Sejauh yang saya tahu dari berbagai pemberitaan terkait kasus seperti ini, tampaknya peran KBRI memang belum cukup optimal untuk melindungi warga negaranya. Padahal kan sebagaimana yang diamanatkan Undang-undang Dasar 1945, negara itu harus melindungi semua warga negaranya. Kasus Manohara merupakan salah satu contoh dari banyak contoh kasus-kasus yang lain di mana KBRI sangat diharapkan peran pentingnya di sini. Namun pada kenyataannya, banyak warga negara Indonesia (WNI) yang begitu banyaknya ada di Malaysia seperti tenaga kerja Indonesia (TKI) itu, namun kurang mendapat perlindungan maupun upaya diplomasi dari pihak KBRI dalam menangani kasus-kasus yang dihadapi warga negaranya sendiri.

Nah, dalam kasus Manohara ini, kebetulan kita berhubungan langsung dengan pusat kekuasaan dari Kerajaan Malaysia. Tapi buat saya pribadi, siapa pun dia yang bertindak sewenang-wenang terhadap WNI, pemerintah wajib untuk melakukan suatu tindakan atau perlindungan terhadap warga negaranya, sebab itu adalah kewajiban negara terhadap warganya.

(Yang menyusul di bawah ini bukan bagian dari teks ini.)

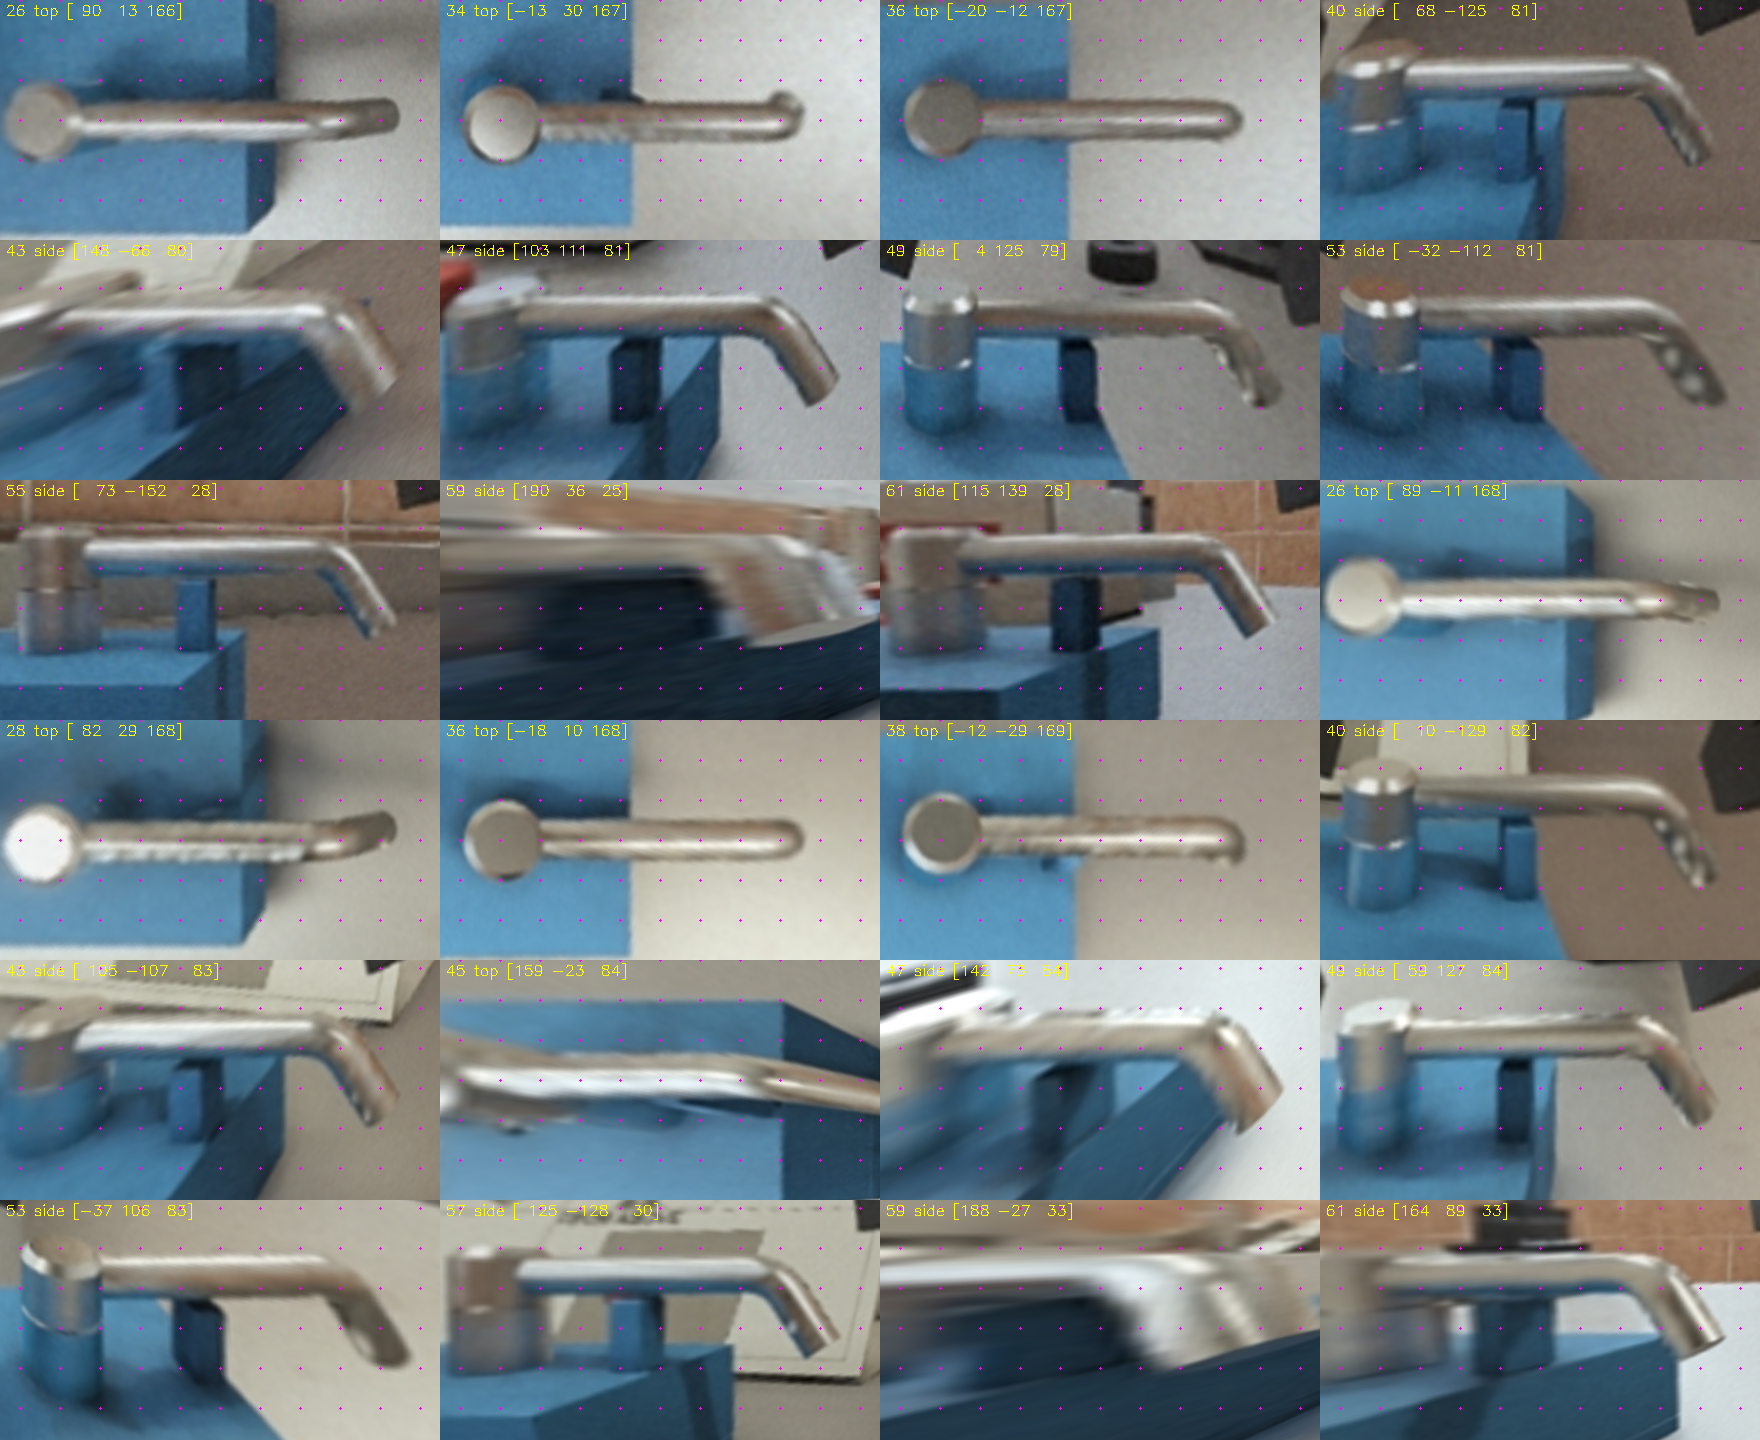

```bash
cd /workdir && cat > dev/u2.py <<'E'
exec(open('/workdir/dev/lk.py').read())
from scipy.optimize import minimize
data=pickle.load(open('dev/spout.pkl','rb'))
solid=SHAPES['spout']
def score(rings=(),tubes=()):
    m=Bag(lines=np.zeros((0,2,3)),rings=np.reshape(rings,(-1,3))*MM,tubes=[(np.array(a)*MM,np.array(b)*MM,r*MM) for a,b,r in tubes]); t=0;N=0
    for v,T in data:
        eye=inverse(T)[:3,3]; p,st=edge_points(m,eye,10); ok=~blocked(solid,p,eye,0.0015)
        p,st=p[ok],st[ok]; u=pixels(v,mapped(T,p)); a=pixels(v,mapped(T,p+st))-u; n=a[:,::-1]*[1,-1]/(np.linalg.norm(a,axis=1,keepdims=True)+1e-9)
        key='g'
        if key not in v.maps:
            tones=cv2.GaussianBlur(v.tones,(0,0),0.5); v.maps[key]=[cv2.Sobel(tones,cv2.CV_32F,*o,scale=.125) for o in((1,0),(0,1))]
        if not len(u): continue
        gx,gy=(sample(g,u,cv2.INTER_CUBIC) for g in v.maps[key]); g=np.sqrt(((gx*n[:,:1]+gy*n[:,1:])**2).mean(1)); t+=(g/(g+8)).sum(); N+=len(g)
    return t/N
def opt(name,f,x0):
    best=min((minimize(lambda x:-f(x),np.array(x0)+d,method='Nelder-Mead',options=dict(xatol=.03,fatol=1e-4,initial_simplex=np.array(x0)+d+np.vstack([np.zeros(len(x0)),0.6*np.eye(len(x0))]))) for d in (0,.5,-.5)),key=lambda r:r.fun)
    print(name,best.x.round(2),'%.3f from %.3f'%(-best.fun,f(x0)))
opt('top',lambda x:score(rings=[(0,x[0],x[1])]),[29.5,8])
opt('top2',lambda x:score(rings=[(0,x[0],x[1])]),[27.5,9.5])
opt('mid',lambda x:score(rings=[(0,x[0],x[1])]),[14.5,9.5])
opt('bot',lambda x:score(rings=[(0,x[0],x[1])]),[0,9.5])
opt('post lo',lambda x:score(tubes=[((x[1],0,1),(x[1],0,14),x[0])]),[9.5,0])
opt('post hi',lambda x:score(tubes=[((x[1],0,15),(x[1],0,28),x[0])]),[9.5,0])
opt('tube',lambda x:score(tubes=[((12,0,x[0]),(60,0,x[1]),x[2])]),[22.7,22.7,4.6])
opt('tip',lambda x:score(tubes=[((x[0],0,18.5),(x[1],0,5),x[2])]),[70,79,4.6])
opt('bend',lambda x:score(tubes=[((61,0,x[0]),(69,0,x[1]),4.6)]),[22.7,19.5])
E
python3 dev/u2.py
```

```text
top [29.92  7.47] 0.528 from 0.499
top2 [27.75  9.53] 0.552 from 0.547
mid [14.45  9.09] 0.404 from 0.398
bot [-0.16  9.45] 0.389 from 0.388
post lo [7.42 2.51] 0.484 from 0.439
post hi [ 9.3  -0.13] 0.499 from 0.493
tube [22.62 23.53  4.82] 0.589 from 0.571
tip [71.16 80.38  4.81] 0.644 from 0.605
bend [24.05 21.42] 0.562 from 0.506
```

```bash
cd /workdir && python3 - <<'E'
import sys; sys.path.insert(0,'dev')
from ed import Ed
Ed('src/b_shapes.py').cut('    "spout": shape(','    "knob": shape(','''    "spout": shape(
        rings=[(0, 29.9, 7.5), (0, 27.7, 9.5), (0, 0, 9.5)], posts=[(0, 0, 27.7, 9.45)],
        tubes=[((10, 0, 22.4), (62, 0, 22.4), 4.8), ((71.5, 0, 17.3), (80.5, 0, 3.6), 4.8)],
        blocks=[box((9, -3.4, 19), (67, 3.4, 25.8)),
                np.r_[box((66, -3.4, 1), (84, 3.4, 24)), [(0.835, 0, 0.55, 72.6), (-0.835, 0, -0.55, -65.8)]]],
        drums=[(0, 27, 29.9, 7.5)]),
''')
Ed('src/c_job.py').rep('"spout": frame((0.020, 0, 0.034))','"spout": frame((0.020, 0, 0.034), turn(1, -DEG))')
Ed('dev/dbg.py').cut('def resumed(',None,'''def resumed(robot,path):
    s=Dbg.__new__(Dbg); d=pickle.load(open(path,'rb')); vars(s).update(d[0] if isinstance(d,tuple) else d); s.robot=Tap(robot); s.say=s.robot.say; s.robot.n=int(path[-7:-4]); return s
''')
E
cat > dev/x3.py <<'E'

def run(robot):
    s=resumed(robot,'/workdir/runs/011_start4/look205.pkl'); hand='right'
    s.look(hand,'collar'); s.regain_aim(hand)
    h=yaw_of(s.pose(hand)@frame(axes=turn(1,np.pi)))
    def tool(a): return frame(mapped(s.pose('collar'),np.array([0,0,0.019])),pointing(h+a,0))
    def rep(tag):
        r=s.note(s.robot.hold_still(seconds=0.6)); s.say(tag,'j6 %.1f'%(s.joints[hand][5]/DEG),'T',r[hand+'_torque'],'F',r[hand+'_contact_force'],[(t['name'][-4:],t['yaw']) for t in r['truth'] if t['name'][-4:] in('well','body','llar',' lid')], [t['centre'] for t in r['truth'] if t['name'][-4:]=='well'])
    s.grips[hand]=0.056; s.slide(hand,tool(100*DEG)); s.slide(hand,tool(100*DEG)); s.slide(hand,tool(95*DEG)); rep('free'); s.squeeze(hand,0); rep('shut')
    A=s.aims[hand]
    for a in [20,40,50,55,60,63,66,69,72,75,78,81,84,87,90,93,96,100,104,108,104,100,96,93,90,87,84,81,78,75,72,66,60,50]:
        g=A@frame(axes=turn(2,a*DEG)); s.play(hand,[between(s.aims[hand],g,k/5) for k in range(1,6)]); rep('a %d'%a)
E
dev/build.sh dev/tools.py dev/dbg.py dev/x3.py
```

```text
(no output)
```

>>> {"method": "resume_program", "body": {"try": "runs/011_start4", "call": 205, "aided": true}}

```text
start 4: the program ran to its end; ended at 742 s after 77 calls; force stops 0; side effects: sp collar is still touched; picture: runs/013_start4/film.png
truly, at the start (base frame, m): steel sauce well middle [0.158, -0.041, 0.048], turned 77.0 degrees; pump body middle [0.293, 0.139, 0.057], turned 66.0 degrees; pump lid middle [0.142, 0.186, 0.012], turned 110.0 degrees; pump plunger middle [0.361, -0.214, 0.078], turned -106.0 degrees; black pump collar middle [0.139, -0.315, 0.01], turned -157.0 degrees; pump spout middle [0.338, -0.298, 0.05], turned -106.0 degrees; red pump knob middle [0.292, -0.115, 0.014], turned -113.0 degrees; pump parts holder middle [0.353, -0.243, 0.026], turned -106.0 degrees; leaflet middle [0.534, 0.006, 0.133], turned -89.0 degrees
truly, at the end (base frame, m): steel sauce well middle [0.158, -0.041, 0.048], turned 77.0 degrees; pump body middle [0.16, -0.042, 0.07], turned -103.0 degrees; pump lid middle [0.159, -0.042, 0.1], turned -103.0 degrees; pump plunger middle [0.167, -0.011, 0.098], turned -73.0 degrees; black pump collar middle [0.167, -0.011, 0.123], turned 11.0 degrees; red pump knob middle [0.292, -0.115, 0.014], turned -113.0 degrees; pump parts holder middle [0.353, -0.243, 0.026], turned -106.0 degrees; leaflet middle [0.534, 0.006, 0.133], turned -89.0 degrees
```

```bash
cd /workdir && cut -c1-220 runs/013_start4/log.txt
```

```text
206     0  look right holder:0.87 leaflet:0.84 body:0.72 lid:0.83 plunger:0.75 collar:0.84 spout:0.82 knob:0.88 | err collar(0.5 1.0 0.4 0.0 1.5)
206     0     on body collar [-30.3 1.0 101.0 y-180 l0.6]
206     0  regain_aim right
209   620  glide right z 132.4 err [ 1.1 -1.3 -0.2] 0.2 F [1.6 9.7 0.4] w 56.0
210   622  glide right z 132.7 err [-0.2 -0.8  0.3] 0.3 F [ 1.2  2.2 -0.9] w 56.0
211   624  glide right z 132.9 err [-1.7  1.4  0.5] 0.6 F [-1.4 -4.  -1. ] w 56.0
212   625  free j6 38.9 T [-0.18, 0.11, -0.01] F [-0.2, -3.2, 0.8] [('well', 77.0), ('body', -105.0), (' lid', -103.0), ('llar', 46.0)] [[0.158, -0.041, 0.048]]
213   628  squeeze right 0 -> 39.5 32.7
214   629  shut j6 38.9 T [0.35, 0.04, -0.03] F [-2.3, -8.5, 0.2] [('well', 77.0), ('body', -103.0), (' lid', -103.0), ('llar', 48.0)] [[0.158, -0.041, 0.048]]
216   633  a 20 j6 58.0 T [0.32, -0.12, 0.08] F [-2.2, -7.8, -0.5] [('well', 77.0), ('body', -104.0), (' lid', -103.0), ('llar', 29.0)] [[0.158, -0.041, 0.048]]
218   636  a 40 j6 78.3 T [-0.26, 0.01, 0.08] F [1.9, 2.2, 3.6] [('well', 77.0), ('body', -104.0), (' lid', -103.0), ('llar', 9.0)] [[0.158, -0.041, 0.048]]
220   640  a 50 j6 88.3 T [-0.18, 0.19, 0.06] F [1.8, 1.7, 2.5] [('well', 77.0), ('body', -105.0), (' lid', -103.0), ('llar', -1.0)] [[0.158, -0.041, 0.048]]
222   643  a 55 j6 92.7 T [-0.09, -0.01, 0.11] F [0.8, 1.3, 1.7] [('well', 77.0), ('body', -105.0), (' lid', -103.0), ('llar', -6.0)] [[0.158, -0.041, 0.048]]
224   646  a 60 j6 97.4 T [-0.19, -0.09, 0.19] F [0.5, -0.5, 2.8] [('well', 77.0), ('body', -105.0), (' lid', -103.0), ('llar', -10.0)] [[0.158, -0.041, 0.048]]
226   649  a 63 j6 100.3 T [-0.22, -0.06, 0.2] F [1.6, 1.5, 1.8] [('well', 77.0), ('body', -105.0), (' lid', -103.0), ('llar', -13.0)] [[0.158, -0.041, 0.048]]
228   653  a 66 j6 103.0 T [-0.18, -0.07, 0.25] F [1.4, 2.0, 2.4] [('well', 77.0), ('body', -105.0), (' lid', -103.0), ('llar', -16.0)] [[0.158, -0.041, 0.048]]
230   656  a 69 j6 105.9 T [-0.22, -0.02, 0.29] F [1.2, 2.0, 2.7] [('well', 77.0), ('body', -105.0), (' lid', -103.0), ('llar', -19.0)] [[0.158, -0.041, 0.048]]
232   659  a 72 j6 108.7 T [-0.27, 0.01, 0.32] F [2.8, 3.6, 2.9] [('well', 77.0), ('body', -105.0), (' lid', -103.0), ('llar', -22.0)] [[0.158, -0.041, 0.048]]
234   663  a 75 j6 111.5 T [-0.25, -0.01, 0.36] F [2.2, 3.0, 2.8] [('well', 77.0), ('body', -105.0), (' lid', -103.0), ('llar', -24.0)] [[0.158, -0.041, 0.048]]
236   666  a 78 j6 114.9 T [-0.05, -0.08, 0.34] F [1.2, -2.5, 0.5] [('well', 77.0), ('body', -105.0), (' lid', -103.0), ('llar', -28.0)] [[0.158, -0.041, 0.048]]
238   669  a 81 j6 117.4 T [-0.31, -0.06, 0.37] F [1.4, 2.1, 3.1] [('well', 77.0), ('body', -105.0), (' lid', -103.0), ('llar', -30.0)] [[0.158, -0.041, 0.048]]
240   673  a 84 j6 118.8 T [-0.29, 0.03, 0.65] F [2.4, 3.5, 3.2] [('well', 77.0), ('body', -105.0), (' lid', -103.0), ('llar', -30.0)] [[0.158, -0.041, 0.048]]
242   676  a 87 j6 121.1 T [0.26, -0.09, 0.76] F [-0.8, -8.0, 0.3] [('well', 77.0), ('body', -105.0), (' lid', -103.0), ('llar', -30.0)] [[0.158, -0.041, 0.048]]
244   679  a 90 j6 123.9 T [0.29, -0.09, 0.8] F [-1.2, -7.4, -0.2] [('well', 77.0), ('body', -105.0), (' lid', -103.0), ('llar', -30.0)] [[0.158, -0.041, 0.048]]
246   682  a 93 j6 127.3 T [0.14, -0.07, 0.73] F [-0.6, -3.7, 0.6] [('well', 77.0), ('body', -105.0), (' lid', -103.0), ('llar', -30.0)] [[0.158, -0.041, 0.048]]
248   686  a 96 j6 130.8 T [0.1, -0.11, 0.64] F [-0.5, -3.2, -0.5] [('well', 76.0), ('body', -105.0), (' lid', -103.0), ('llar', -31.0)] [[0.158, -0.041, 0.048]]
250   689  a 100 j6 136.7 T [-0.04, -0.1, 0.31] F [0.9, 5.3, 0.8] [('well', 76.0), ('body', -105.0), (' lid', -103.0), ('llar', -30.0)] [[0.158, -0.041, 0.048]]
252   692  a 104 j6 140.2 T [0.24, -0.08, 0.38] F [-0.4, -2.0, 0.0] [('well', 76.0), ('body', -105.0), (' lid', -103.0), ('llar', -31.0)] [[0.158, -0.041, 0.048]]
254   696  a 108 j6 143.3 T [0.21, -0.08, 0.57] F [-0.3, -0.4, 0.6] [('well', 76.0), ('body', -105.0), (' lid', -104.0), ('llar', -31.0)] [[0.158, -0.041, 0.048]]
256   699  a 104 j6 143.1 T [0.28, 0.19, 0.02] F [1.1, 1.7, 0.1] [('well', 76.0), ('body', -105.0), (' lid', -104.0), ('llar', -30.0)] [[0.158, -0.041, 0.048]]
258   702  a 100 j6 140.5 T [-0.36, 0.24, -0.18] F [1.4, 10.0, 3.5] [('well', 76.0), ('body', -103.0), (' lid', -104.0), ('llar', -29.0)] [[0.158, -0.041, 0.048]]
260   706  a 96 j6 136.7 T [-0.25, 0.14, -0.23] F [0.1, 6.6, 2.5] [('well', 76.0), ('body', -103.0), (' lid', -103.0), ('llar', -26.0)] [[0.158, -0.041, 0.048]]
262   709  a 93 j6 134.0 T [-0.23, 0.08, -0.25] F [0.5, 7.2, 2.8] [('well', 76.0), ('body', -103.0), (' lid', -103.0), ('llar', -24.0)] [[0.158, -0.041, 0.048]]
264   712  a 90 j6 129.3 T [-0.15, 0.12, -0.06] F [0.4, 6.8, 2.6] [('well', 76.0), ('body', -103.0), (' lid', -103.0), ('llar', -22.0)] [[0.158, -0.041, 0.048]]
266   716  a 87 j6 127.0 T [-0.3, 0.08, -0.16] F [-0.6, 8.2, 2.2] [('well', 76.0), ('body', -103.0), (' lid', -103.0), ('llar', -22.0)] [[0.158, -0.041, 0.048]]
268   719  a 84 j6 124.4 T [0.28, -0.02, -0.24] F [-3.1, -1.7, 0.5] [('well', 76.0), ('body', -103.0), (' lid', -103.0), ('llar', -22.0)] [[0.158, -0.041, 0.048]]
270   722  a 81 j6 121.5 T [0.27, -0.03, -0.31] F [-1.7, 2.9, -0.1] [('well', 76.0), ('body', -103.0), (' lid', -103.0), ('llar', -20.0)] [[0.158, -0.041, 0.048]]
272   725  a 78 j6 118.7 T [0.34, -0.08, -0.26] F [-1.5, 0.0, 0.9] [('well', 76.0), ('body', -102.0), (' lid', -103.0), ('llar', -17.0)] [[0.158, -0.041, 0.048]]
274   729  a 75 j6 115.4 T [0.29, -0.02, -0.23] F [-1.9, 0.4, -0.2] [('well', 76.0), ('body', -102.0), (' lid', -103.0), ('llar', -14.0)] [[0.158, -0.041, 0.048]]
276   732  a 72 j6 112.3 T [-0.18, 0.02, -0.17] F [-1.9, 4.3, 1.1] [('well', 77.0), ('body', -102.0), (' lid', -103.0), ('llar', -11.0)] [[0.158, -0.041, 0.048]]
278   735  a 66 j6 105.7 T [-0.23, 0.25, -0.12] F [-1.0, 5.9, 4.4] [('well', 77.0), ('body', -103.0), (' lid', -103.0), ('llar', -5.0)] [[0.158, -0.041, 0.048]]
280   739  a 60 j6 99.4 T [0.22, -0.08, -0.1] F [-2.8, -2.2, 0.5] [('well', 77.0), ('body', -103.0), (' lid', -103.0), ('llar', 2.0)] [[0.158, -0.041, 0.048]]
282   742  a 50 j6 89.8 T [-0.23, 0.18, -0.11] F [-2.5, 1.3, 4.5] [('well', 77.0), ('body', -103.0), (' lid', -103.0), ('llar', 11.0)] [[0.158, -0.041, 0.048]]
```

Jadi, saya pikir kalau Manohara mengungkapkan ketidakpuasannya terhadap sikap atau kinerja KBRI di Malaysia, karena memang menunjukkan peran negara masih sangat lemah dalam upaya memberikan perlindungan terhadap warga negaranya.

Anda melihat adakah indikasi kasus Manohara ini maupun kasus-kasus lainnya terkait WNI di Malaysia merupakan suatu pelecehan Malaysia terhadap bangsa kita?

Oh, iya jelas. Terlebih dalam konteks hubungan Indonesia-Malaysia, memang merupakan suatu dinamika betapa Malaysia terkesan kurang menghormati bangsa kita selama ini. Kasus Manohara belum tuntas, muncul lagi kasus Ambalat, bahkan ada sejumlah TKI kita yang terpaksa harus meninggal hanya karena terindikasi adanya perlakukan sewenang-wenang dari pemerintah maupun warga negara Malaysia.

Semua ini menunjukkan bahwa kita tidak bisa main-main dalam berhubungan dengan Malaysia. Kasus Manohara dan Ambalat menunjukkan bahwa kita memang sedang diobok-obok oleh Malaysia. Terus terang, saya sendiri secara pribadi sebagai warga negara Indonesia merasa terusik dengan tindakan Malaysia seperti itu. Maksud saya, pemerintah Indonesia harus bisa tegas dalam meninjau kembali hubungan yang telah dibangun selama ini dengan Malaysia. Dalam artian, ke mana sih sebenarnya arah hubungan bilateral Indonesia-Malaysia ini selanjutnya.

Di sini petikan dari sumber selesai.